Sondheim vrs. Webber: The Future, Round One
Sweeney ToddThe original souvenir program for Sondheim's Sweeney Todd (1979). The show's logo was based on Victorian period drawings.

While Stephen Sondheim's Sweeney Todd (1979 - 557) used a conventional plot structure, its operatic score was the most ambitious Sondheim had yet attempted. This tale of an unjustly persecuted man's all-consuming quest for revenge explored emotional territory no musical had ever touched before. Not since Shakespeare had a poet of the theatre taken such an unflinching look into the darkest corners of the human soul. Tony-winning performances by Angela Lansbury and Len Cariou added to the impact, as did a massive production helmed by Hal Prince. Such lofty accomplishment came at a price. When Sweeney's cast pointed at audience members and insisted that they had a murderous hate like Sweeney's hiding inside them, it was bound to leave many theatergoers uneasy. The show ran for more than a year but was unable to turn a profit – thanks in part to director Hal Prince's brilliant yet expensive physical production.

A far different musical came from England with advance hoopla that Gilbert and Sullivan might have envied. Following the pattern they had initiated with Jesus Christ Superstar, composer Andrew Lloyd Webber and librettist Tim Rice launched their stage biography of Argentina's Eva Peron as a recording. Working with director Hal Prince, they refined it on stage in London, sharpening the book's focus, toning down the rock elements and adding a touch of disco to expand the score's commercial possibilities.

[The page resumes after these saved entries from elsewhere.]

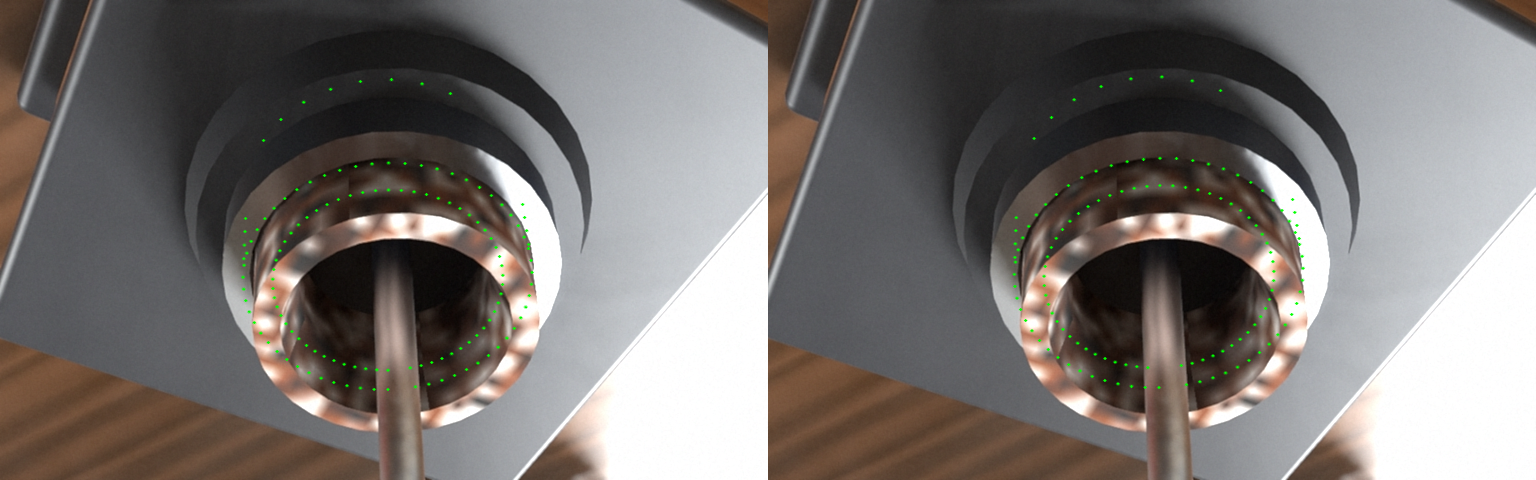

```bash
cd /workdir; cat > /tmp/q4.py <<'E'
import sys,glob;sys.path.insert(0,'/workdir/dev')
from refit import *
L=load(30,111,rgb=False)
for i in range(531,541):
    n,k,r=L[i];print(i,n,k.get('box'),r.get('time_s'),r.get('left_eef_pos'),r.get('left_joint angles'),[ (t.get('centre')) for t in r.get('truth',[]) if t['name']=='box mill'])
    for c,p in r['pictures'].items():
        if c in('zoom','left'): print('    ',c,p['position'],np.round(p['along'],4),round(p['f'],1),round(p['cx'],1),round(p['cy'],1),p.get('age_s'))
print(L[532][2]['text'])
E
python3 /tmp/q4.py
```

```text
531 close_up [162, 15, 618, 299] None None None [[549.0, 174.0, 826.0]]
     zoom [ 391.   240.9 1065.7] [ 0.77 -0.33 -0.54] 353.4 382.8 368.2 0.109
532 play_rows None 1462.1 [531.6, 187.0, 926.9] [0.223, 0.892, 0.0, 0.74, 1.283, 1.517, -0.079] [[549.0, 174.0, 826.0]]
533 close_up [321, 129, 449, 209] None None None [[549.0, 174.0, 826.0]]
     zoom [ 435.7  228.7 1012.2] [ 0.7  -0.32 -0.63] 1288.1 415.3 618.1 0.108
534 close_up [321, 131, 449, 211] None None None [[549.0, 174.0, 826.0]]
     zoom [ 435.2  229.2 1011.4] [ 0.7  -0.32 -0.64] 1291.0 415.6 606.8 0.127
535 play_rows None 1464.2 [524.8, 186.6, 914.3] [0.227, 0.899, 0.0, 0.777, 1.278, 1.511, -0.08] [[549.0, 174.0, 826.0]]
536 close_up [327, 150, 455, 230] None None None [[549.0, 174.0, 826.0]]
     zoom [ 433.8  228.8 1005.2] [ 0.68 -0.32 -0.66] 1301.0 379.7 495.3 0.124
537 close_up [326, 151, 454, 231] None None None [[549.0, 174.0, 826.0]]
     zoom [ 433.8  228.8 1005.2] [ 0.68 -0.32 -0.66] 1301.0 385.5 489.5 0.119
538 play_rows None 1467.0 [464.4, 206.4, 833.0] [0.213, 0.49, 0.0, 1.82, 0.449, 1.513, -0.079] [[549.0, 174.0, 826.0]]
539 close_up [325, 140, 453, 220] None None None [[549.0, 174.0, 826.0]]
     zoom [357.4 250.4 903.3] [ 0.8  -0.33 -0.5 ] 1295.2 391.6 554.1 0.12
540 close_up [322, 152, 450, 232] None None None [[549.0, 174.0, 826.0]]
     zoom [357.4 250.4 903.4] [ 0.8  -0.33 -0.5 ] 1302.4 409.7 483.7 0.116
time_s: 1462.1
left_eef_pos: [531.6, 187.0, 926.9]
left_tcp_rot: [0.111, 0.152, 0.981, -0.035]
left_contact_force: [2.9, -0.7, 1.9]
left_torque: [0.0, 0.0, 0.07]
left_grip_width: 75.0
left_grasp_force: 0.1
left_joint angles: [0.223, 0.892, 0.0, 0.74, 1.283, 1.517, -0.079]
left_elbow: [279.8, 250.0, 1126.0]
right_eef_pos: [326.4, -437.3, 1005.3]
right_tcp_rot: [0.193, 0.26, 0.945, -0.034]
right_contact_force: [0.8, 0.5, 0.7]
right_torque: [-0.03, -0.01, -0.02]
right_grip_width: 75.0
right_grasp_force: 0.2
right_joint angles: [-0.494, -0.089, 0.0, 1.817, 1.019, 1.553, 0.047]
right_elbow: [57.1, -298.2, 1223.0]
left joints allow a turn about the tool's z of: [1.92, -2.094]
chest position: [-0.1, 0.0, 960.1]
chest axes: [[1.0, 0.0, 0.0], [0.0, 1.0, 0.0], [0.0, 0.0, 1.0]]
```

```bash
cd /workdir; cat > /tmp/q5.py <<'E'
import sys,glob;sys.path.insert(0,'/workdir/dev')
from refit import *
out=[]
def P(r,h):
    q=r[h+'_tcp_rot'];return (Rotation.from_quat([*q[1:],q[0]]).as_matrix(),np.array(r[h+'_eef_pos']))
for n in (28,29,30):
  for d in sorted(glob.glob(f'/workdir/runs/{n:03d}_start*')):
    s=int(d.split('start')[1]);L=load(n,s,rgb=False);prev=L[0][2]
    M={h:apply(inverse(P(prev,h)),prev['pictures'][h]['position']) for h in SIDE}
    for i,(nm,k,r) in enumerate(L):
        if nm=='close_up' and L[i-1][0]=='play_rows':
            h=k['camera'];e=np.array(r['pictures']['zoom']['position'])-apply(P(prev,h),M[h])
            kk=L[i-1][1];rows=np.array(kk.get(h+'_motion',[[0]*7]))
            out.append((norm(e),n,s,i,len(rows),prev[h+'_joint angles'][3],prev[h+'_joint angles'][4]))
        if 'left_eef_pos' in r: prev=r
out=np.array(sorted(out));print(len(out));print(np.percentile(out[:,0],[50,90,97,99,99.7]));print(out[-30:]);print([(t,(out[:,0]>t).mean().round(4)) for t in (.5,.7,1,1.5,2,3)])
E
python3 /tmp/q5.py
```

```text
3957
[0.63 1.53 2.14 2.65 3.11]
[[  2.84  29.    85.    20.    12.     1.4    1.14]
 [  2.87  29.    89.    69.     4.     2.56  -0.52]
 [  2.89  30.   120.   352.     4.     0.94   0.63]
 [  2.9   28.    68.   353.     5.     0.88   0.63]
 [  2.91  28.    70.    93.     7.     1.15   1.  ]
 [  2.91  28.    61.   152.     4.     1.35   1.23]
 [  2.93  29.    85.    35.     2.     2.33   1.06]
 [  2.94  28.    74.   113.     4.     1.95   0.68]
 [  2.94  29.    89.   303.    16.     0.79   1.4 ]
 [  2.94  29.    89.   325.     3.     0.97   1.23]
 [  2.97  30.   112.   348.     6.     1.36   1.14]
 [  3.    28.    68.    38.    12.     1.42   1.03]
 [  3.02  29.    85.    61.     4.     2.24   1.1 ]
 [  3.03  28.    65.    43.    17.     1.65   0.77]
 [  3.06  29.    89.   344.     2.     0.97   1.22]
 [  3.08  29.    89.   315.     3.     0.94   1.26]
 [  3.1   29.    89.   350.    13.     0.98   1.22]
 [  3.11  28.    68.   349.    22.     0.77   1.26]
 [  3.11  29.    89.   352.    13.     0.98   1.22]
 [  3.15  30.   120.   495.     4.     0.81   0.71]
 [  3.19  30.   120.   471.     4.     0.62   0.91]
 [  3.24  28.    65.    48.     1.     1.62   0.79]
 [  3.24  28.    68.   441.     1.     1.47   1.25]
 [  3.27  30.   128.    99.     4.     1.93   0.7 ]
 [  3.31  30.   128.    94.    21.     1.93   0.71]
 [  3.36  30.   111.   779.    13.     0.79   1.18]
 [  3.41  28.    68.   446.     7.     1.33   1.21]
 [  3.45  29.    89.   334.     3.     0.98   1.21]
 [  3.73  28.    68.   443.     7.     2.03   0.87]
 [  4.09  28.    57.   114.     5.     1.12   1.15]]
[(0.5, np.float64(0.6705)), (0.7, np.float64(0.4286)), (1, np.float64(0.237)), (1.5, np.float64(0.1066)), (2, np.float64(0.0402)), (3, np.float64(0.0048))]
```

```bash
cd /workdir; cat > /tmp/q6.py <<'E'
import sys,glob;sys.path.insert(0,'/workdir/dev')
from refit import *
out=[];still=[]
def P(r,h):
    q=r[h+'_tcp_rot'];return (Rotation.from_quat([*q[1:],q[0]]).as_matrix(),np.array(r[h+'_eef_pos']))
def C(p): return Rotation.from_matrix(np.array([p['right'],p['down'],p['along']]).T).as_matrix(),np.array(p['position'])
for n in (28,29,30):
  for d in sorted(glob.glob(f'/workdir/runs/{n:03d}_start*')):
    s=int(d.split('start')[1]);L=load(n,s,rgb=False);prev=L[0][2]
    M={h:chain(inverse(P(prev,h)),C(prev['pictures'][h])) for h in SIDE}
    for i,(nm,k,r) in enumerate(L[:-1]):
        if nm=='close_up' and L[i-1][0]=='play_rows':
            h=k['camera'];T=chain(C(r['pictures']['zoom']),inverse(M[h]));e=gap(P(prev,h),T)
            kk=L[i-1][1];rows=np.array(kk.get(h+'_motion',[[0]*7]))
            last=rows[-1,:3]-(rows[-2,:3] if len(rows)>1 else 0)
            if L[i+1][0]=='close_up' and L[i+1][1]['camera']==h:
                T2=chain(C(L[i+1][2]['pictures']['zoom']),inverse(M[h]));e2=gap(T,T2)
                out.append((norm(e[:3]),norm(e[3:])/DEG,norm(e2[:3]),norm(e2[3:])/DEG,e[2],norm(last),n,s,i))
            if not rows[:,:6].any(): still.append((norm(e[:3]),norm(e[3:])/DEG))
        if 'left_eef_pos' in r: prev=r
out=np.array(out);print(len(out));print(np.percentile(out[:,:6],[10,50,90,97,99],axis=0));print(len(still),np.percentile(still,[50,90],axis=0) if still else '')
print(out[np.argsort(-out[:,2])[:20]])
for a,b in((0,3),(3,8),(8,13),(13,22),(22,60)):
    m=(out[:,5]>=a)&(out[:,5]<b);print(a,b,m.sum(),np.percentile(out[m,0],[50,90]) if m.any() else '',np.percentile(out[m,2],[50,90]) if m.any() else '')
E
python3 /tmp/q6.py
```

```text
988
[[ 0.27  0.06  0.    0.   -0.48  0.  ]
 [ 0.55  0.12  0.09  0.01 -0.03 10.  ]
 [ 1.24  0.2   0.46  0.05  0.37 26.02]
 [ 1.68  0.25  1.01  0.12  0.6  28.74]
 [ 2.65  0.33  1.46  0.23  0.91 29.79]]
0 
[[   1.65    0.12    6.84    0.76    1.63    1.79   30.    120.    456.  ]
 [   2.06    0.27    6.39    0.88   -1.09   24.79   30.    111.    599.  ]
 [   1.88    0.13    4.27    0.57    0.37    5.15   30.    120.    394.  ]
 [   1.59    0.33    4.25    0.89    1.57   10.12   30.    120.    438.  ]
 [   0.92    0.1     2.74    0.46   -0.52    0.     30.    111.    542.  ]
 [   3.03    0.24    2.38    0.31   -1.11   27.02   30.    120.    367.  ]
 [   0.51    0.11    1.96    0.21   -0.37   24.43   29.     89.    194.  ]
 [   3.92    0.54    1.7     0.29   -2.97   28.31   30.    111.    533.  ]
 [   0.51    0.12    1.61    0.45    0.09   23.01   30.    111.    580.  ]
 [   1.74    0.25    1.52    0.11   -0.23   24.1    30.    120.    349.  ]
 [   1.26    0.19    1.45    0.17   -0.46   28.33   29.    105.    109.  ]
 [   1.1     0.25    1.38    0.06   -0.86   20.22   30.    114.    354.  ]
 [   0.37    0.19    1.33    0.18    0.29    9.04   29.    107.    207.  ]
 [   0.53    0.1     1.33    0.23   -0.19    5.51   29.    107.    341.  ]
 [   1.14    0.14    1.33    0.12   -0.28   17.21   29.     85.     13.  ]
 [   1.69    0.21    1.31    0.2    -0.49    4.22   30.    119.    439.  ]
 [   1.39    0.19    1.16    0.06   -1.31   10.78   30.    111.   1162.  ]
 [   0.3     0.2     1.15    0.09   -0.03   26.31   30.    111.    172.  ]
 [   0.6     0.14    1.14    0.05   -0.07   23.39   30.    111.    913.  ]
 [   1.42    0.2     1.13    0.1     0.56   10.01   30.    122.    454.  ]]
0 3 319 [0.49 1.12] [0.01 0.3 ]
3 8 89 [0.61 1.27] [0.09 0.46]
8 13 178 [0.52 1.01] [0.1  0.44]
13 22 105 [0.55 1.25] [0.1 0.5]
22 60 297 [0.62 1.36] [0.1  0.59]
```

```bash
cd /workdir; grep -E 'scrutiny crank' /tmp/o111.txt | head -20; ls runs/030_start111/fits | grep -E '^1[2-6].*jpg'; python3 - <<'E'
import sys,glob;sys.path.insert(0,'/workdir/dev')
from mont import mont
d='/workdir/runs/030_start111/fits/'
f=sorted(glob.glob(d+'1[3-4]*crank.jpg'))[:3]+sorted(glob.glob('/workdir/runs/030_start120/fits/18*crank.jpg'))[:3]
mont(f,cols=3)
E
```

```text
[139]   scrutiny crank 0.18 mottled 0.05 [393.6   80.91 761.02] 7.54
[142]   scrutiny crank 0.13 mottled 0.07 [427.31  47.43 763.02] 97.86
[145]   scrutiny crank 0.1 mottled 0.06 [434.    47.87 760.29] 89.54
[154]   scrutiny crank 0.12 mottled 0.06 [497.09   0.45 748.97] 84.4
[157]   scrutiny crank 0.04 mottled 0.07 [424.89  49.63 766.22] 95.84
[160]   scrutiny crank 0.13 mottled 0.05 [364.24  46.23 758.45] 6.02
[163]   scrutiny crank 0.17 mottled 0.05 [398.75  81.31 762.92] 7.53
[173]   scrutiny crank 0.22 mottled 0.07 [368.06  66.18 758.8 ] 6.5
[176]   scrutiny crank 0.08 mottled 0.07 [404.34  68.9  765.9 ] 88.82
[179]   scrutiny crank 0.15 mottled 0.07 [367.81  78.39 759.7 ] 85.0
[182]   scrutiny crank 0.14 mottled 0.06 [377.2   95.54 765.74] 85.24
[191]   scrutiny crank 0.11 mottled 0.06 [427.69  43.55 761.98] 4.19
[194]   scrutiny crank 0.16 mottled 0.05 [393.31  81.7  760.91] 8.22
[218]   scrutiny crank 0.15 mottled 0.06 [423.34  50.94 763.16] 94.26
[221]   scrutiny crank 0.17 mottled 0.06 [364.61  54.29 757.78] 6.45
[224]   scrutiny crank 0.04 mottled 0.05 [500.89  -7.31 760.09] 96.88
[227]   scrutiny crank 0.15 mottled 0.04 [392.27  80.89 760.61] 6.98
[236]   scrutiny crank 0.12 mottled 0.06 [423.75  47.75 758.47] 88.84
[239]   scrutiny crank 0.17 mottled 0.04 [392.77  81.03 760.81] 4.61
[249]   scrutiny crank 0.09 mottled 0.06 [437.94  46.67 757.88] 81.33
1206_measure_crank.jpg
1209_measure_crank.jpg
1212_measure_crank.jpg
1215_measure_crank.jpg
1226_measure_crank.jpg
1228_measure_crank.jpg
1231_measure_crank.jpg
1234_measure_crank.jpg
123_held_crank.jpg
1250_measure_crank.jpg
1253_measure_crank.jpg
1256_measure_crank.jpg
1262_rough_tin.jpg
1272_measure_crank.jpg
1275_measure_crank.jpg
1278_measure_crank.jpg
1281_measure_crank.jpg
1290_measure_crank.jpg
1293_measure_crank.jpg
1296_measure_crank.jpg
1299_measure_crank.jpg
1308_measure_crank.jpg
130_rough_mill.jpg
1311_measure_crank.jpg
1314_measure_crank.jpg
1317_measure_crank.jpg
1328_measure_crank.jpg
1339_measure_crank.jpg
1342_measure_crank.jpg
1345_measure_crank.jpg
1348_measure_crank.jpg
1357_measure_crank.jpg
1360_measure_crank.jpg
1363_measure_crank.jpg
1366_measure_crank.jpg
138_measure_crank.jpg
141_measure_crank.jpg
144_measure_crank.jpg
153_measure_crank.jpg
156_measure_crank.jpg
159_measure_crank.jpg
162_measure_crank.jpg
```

By the time it reached Broadway, Evita (1979 - 1,567) was a slick and stylish smash hit, with breakthrough performances by Patti Lupone as Evita and Mandy Patinkin as Che. A disco version of "Don't Cry For Me Argentina" became a hit single – one of the last showtunes to reach the pop charts in any form. Evita was a calculated triumph of stagecraft and technology, undeniably entertaining but in some ways as vapid as any of Ziegfeld's Follies. Webber and Rice depicted Eva as a whore with flair and ruthless ambition, but gave no clue as to what made her complex character tick. Meaningful or not, people liked it. Running three times longer than Sweeney Todd, it made a massive profit from productions all over the world. With this flashy victory of matter over mind, the British Mega-musical was born.

Both Sweeney and Evita were expensive productions with stunning stage direction by Hal Prince, winning Tonys for Best Musical in adjoining seasons. The key difference: Sweeney Todd lost money but made theatrical history, while Evita made money and left history to its own devices. This was not lost on producers and investors risking millions on new productions. It is easy to advocate artistic merit over financial concerns, but answer this: If you were investing $100,000 or more of your own money, would you prefer to lose it or make a profit? The inevitable answer to that question set the uneasy course of the Broadway musical for the remainder of the 20th Century.